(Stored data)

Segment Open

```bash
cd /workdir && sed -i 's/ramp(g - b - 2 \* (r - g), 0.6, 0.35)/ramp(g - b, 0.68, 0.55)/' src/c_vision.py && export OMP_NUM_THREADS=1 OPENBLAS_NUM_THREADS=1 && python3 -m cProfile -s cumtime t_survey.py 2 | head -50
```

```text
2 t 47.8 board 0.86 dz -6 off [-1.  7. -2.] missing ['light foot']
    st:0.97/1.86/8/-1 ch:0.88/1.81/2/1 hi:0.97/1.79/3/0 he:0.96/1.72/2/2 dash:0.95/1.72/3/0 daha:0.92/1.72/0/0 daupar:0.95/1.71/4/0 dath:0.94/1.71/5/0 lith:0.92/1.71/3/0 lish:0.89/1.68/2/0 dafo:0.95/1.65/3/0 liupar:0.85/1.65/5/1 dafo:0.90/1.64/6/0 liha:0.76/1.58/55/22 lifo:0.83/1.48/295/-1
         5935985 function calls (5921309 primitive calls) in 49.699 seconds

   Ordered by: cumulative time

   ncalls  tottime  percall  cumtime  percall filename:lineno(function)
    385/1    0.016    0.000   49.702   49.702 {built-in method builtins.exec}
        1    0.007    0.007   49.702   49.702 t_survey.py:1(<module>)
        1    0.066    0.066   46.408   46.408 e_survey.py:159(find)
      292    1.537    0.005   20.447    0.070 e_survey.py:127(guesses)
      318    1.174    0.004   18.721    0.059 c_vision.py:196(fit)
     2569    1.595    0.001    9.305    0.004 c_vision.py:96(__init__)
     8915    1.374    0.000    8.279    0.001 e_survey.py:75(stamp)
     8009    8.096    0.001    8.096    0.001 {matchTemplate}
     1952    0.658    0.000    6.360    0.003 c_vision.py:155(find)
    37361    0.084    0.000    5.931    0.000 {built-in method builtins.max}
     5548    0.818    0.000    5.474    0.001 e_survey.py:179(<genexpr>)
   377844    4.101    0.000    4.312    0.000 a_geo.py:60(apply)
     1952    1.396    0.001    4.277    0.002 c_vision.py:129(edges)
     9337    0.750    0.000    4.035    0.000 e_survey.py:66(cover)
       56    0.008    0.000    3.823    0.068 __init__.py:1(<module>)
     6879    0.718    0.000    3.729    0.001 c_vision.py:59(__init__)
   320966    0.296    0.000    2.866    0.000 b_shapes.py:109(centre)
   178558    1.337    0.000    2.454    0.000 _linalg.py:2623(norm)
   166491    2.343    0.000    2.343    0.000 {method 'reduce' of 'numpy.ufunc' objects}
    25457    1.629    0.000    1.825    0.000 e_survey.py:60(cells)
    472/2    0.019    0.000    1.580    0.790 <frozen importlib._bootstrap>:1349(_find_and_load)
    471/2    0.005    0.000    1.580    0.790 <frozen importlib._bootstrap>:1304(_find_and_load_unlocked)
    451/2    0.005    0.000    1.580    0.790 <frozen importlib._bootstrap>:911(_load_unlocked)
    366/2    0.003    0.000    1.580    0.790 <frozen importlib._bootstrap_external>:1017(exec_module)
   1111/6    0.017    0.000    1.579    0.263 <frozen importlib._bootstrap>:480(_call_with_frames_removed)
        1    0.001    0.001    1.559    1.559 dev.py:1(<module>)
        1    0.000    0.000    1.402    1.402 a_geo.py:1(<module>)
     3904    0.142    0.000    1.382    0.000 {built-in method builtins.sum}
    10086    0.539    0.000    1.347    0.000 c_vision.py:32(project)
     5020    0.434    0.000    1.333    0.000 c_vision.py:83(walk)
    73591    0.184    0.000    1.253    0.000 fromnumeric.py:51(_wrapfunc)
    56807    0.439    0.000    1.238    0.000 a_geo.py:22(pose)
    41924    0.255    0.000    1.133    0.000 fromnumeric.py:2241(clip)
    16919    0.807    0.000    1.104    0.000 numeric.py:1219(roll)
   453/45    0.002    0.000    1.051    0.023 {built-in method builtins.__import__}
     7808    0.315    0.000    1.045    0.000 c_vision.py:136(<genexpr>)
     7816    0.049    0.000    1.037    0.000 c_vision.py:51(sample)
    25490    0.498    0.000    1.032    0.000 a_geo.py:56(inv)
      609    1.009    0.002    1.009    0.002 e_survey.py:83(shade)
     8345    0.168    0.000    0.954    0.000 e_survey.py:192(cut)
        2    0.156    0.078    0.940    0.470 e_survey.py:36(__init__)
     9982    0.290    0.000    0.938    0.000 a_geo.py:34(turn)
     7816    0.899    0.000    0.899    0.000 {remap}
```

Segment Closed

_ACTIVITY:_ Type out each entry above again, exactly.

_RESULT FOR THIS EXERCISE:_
```bash
cd /workdir && sed -i 's/ramp(g - b - 2 \* (r - g), 0.6, 0.35)/ramp(g - b, 0.68, 0.55)/' src/c_vision.py && export OMP_NUM_THREADS=1 OPENBLAS_NUM_THREADS=1 && python3 -m cProfile -s cumtime t_survey.py 2 | head -50
```

```text
2 t 47.8 board 0.86 dz -6 off [-1.  7. -2.] missing ['light foot']
    st:0.97/1.86/8/-1 ch:0.88/1.81/2/1 hi:0.97/1.79/3/0 he:0.96/1.72/2/2 dash:0.95/1.72/3/0 daha:0.92/1.72/0/0 daupar:0.95/1.71/4/0 dath:0.94/1.71/5/0 lith:0.92/1.71/3/0 lish:0.89/1.68/2/0 dafo:0.95/1.65/3/0 liupar:0.85/1.65/5/1 dafo:0.90/1.64/6/0 liha:0.76/1.58/55/22 lifo:0.83/1.48/295/-1
         5935985 function calls (5921309 primitive calls) in 49.699 seconds

   Ordered by: cumulative time

   ncalls  tottime  percall  cumtime  percall filename:lineno(function)
    385/1    0.016    0.000   49.702   49.702 {built-in method builtins.exec}
        1    0.007    0.007   49.702   49.702 t_survey.py:1(<module>)
        1    0.066    0.066   46.408   46.408 e_survey.py:159(find)
      292    1.537    0.005   20.447    0.070 e_survey.py:127(guesses)
      318    1.174    0.004   18.721    0.059 c_vision.py:196(fit)
     2569    1.595    0.001    9.305    0.004 c_vision.py:96(__init__)
     8915    1.374    0.000    8.279    0.001 e_survey.py:75(stamp)
     8009    8.096    0.001    8.096    0.001 {matchTemplate}
     1952    0.658    0.000    6.360    0.003 c_vision.py:155(find)
    37361    0.084    0.000    5.931    0.000 {built-in method builtins.max}
     5548    0.818    0.000    5.474    0.001 e_survey.py:179(<genexpr>)
   377844    4.101    0.000    4.312    0.000 a_geo.py:60(apply)
     1952    1.396    0.001    4.277    0.002 c_vision.py:129(edges)
     9337    0.750    0.000    4.035    0.000 e_survey.py:66(cover)
       56    0.008    0.000    3.823    0.068 __init__.py:1(<module>)
     6879    0.718    0.000    3.729    0.001 c_vision.py:59(__init__)
   320966    0.296    0.000    2.866    0.000 b_shapes.py:109(centre)
   178558    1.337    0.000    2.454    0.000 _linalg.py:2623(norm)
   166491    2.343    0.000    2.343    0.000 {method 'reduce' of 'numpy.ufunc' objects}
    25457    1.629    0.000    1.825    0.000 e_survey.py:60(cells)
    472/2    0.019    0.000    1.580    0.790 <frozen importlib._bootstrap>:1349(_find_and_load)
    471/2    0.005    0.000    1.580    0.790 <frozen importlib._bootstrap>:1304(_find_and_load_unlocked)
    451/2    0.005    0.000    1.580    0.790 <frozen importlib._bootstrap>:911(_load_unlocked)
    366/2    0.003    0.000    1.580    0.790 <frozen importlib._bootstrap_external>:1017(exec_module)
   1111/6    0.017    0.000    1.579    0.263 <frozen importlib._bootstrap>:480(_call_with_frames_removed)
        1    0.001    0.001    1.559    1.559 dev.py:1(<module>)
        1    0.000    0.000    1.402    1.402 a_geo.py:1(<module>)
     3904    0.142    0.000    1.382    0.000 {built-in method builtins.sum}
    10086    0.539    0.000    1.347    0.000 c_vision.py:32(project)
     5020    0.434    0.000    1.333    0.000 c_vision.py:83(walk)
    73591    0.184    0.000    1.253    0.000 fromnumeric.py:51(_wrapfunc)
    56807    0.439    0.000    1.238    0.000 a_geo.py:22(pose)
    41924    0.255    0.000    1.133    0.000 fromnumeric.py:2241(clip)
    16919    0.807    0.000    1.104    0.000 numeric.py:1219(roll)
   453/45    0.002    0.000    1.051    0.023 {built-in method builtins.__import__}
     7808    0.315    0.000    1.045    0.000 c_vision.py:136(<genexpr>)
     7816    0.049    0.000    1.037    0.000 c_vision.py:51(sample)
    25490    0.498    0.000    1.032    0.000 a_geo.py:56(inv)
      609    1.009    0.002    1.009    0.002 e_survey.py:83(shade)
     8345    0.168    0.000    0.954    0.000 e_survey.py:192(cut)
        2    0.156    0.078    0.940    0.470 e_survey.py:36(__init__)
     9982    0.290    0.000    0.938    0.000 a_geo.py:34(turn)
     7816    0.899    0.000    0.899    0.000 {remap}
```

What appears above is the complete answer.